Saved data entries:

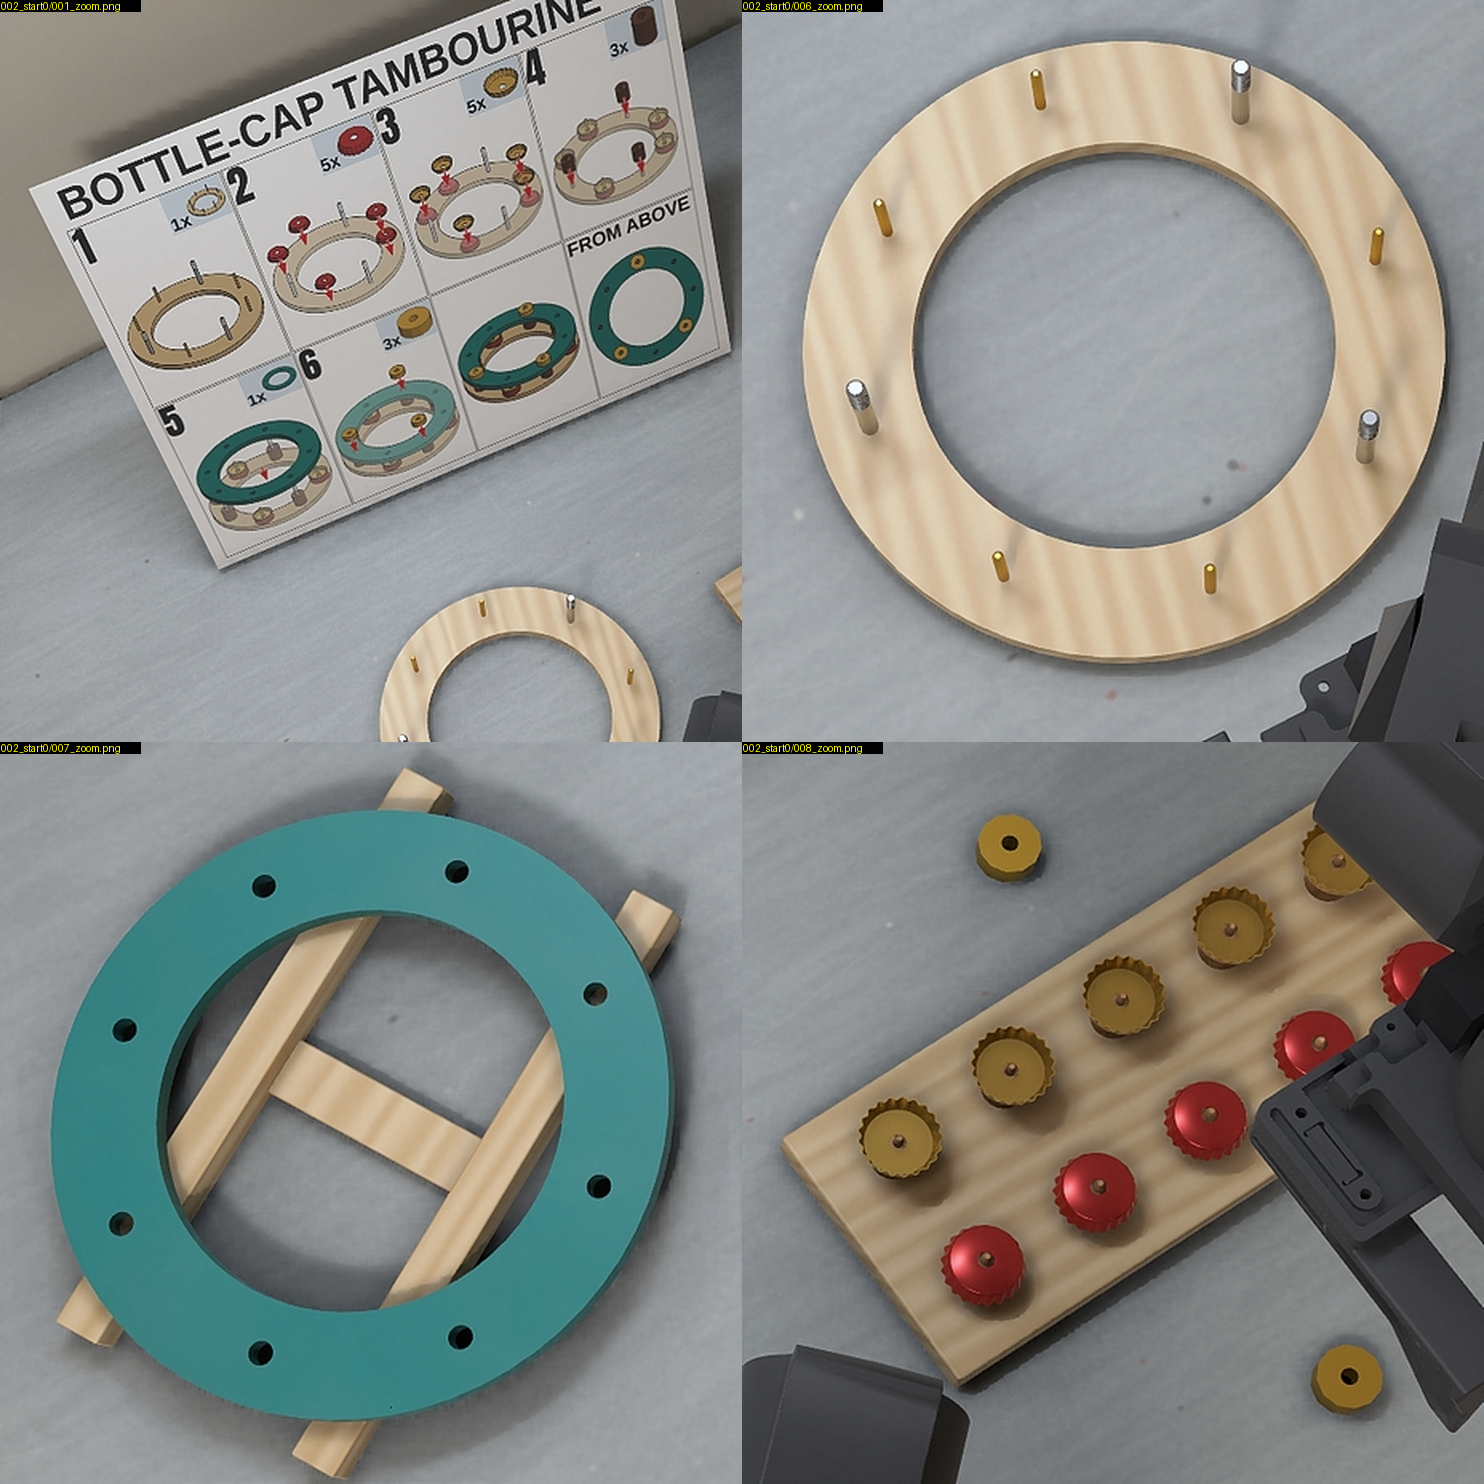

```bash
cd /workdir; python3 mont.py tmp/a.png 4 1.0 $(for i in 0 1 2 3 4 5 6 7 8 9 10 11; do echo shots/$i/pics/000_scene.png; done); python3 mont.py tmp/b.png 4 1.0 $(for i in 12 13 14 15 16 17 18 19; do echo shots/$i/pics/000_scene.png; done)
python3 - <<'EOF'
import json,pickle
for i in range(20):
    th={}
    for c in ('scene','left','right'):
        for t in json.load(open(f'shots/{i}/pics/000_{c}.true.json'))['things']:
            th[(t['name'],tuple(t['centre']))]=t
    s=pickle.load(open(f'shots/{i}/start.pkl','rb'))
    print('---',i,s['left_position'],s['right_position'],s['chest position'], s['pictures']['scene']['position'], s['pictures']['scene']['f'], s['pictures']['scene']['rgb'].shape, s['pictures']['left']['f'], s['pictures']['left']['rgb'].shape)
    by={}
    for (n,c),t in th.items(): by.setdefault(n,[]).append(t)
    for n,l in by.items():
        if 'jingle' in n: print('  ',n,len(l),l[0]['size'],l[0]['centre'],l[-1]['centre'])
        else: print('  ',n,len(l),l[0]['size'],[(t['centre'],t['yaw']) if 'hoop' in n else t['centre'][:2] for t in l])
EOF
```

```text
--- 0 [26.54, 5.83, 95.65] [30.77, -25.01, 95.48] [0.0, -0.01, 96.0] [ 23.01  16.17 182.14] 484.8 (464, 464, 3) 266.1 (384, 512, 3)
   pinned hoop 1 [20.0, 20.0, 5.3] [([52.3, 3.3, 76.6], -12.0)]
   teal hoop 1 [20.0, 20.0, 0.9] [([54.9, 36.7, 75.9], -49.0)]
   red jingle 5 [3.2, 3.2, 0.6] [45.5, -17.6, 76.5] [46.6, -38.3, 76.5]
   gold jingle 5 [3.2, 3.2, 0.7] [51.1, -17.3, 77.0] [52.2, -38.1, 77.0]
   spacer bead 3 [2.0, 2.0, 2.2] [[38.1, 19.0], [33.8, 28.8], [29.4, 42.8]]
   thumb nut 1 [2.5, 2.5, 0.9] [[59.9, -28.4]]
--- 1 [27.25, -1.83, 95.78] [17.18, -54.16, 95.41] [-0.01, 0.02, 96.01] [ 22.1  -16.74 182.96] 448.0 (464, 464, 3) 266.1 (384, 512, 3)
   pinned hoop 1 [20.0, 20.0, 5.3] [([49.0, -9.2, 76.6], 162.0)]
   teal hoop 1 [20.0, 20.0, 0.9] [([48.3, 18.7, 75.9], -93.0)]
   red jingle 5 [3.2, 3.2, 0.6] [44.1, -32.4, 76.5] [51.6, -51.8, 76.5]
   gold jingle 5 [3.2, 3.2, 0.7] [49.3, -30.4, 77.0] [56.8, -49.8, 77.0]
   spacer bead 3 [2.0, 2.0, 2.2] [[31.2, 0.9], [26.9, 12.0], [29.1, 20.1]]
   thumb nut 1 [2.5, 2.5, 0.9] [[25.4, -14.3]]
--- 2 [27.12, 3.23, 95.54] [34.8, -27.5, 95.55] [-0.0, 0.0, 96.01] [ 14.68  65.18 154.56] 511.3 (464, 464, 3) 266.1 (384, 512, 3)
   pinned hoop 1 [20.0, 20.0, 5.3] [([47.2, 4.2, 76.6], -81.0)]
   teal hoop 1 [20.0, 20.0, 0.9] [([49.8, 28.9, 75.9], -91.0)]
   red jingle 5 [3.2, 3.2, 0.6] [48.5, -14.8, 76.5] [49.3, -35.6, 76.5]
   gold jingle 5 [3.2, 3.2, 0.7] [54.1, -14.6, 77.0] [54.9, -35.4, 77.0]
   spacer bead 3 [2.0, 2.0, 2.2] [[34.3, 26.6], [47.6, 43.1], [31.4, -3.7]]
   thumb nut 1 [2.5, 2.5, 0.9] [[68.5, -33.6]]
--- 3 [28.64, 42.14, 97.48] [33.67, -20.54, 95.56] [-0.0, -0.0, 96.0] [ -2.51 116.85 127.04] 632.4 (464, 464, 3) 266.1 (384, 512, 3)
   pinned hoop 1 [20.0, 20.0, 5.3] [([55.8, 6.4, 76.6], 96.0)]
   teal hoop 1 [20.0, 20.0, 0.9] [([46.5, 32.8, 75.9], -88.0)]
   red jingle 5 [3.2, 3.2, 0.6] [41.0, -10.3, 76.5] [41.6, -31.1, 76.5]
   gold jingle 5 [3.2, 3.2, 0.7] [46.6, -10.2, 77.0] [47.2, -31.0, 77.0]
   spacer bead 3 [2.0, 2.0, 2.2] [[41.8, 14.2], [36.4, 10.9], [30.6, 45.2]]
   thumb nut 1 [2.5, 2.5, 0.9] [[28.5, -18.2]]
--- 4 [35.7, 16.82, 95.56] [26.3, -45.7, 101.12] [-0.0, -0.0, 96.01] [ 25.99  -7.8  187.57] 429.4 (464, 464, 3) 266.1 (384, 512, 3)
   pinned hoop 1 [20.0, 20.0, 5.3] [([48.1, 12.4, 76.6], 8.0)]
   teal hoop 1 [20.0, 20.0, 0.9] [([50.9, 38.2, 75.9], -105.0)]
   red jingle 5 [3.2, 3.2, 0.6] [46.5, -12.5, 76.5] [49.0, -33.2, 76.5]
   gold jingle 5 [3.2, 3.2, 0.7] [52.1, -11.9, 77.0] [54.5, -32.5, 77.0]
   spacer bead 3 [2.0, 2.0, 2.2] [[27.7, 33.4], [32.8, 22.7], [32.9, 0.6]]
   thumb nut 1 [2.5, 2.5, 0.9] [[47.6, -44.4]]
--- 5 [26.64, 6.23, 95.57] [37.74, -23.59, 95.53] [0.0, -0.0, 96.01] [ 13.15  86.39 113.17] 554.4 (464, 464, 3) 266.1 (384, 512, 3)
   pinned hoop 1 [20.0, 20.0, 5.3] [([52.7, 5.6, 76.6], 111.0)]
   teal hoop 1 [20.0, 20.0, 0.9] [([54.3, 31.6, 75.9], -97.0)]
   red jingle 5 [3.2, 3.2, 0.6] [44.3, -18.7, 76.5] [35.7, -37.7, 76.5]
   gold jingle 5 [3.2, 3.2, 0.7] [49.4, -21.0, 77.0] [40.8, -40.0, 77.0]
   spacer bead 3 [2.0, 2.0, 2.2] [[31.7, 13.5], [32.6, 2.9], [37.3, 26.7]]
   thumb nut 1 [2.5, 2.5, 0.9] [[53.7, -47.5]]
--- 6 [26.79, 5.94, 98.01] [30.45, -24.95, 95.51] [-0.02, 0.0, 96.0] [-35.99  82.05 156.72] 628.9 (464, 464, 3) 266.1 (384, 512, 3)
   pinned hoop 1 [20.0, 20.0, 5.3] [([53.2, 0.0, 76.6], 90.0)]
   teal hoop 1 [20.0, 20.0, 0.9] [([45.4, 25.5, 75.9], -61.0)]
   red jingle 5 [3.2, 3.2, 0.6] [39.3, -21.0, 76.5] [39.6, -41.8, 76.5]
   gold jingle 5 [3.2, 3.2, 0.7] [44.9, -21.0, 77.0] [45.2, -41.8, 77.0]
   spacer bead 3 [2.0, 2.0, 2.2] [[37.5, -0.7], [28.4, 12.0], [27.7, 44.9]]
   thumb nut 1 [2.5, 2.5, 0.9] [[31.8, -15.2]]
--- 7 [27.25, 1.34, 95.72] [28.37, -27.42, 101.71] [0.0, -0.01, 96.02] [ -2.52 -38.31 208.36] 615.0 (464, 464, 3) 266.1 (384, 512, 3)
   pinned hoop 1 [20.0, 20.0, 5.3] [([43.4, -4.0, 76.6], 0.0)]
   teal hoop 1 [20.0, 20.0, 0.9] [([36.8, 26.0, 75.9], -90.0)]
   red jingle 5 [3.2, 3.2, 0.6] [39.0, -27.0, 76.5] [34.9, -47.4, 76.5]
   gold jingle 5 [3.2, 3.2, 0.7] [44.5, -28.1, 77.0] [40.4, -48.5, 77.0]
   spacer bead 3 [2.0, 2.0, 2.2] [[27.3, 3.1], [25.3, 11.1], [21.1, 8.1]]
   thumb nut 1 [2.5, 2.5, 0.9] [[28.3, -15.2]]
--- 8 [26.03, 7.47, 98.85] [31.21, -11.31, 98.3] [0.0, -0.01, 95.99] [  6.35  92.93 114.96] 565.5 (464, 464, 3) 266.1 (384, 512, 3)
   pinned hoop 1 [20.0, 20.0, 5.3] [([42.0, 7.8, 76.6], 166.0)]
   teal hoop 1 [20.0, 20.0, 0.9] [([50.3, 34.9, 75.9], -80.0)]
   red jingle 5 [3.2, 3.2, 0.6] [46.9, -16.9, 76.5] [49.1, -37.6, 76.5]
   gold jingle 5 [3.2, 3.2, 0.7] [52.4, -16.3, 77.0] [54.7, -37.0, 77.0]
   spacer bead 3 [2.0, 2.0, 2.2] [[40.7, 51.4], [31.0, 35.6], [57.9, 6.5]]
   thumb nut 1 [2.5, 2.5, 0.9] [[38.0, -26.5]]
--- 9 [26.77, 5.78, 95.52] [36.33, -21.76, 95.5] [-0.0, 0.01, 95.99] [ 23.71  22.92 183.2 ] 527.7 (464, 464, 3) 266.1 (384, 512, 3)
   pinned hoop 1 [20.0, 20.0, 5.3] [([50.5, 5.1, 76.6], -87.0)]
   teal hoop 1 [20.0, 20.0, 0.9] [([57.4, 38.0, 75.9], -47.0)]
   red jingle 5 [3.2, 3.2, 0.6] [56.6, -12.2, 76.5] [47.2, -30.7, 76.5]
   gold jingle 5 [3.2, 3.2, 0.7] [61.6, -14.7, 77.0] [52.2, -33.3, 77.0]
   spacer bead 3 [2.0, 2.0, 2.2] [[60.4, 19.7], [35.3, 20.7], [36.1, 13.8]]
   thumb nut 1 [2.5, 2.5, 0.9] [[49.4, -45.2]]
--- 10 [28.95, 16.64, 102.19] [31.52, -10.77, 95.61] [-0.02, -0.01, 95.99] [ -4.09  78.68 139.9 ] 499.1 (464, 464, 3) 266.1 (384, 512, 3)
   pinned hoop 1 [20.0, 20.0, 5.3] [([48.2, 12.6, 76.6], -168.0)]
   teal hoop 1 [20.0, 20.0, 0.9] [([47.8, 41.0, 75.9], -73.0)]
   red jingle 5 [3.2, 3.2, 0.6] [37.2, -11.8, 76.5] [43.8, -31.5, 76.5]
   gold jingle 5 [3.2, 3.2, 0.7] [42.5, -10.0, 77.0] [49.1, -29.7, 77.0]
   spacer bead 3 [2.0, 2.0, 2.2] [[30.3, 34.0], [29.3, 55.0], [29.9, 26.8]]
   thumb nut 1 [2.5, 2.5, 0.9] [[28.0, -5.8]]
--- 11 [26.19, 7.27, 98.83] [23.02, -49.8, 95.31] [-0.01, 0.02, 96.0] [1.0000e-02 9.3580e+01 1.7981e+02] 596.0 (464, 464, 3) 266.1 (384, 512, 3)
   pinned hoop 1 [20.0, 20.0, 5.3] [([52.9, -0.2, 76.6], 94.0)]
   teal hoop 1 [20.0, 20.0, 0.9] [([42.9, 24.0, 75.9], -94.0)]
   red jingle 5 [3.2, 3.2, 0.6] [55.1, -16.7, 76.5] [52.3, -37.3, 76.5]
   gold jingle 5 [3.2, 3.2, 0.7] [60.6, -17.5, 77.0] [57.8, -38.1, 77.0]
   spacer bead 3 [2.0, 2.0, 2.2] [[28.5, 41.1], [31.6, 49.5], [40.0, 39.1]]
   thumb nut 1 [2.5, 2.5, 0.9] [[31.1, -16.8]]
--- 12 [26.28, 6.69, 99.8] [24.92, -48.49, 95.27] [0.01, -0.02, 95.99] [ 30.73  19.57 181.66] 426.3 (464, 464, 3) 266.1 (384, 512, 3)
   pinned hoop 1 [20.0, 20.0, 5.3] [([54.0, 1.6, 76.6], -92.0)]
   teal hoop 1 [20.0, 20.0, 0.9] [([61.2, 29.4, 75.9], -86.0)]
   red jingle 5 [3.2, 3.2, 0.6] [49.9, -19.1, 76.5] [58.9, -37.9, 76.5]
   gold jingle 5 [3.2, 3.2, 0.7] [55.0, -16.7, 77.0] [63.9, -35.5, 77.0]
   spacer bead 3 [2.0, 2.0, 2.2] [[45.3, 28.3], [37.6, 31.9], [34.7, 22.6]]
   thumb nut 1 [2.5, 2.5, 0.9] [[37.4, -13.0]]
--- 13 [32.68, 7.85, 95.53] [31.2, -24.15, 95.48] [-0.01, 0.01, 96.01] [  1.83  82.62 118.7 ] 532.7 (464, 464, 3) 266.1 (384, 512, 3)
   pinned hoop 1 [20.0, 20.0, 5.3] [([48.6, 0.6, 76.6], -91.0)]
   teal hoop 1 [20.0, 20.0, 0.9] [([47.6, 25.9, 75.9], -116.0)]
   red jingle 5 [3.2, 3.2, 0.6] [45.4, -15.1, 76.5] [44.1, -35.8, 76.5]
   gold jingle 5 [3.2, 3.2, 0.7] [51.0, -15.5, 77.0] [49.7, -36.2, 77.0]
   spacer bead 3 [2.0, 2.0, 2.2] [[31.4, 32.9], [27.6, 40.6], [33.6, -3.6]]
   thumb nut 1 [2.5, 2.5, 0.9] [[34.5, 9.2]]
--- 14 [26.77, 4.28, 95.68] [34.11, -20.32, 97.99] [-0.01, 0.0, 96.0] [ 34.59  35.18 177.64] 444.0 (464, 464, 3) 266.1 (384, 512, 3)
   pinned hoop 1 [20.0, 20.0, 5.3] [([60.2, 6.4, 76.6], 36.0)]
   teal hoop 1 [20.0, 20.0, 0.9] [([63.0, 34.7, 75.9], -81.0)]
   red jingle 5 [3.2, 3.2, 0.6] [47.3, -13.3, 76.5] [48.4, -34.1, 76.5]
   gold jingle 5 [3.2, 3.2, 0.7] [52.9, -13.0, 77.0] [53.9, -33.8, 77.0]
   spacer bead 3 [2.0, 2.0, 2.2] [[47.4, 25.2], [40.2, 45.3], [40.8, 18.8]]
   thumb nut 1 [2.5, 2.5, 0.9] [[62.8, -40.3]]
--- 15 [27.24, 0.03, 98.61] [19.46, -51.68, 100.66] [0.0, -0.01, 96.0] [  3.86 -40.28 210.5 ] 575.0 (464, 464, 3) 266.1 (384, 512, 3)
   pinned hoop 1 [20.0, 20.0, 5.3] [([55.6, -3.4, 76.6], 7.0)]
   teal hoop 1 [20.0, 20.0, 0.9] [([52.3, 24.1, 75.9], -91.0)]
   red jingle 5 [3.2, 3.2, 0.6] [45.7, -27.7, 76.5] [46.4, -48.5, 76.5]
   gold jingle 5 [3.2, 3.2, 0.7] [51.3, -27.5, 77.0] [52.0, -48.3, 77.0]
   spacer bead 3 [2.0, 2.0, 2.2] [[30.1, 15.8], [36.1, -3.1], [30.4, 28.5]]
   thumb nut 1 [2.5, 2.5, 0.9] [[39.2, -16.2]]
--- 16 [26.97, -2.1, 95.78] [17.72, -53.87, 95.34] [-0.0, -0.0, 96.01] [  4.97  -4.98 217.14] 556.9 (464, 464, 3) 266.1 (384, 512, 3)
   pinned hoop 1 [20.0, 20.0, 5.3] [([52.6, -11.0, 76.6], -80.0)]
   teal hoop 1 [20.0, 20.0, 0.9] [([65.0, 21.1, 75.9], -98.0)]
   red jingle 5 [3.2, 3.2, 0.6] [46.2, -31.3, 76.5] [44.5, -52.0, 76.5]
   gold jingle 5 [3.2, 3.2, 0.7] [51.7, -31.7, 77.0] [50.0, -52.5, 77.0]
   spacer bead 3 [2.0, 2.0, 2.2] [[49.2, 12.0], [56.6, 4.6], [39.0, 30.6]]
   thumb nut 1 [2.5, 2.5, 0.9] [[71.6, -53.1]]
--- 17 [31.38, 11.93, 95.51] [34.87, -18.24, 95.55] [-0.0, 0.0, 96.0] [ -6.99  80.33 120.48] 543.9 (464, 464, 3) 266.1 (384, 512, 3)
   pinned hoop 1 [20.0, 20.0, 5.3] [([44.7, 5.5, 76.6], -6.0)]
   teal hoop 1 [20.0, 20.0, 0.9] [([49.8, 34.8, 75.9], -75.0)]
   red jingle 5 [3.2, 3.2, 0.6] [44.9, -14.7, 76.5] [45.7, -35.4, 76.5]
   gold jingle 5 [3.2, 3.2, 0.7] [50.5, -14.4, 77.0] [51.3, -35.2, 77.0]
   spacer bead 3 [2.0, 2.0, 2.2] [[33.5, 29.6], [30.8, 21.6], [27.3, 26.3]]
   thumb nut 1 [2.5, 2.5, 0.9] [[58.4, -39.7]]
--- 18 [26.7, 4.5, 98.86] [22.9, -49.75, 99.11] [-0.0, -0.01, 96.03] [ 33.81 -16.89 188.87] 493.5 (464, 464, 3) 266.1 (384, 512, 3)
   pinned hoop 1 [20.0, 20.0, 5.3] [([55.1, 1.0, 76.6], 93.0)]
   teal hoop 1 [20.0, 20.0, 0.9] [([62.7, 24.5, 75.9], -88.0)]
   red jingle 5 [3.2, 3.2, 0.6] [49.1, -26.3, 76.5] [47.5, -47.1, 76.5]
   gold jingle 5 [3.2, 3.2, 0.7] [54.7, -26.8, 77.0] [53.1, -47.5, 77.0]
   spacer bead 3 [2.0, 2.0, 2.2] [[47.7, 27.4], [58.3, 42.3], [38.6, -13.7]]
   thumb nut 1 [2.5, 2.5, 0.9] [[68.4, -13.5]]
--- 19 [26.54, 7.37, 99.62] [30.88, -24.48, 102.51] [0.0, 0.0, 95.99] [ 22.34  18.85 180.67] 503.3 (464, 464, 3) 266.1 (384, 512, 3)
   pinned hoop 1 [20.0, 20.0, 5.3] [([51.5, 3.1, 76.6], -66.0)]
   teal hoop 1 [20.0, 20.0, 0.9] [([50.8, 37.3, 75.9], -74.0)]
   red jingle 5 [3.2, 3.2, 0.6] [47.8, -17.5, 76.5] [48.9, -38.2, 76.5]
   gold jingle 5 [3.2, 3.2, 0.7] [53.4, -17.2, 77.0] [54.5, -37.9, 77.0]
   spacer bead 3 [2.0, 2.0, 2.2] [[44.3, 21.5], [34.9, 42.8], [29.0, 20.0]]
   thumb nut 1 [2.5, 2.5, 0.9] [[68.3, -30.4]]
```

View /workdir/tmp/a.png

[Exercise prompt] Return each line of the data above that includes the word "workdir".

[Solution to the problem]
cd /workdir; python3 mont.py tmp/a.png 4 1.0 $(for i in 0 1 2 3 4 5 6 7 8 9 10 11; do echo shots/$i/pics/000_scene.png; done); python3 mont.py tmp/b.png 4 1.0 $(for i in 12 13 14 15 16 17 18 19; do echo shots/$i/pics/000_scene.png; done)
View /workdir/tmp/a.png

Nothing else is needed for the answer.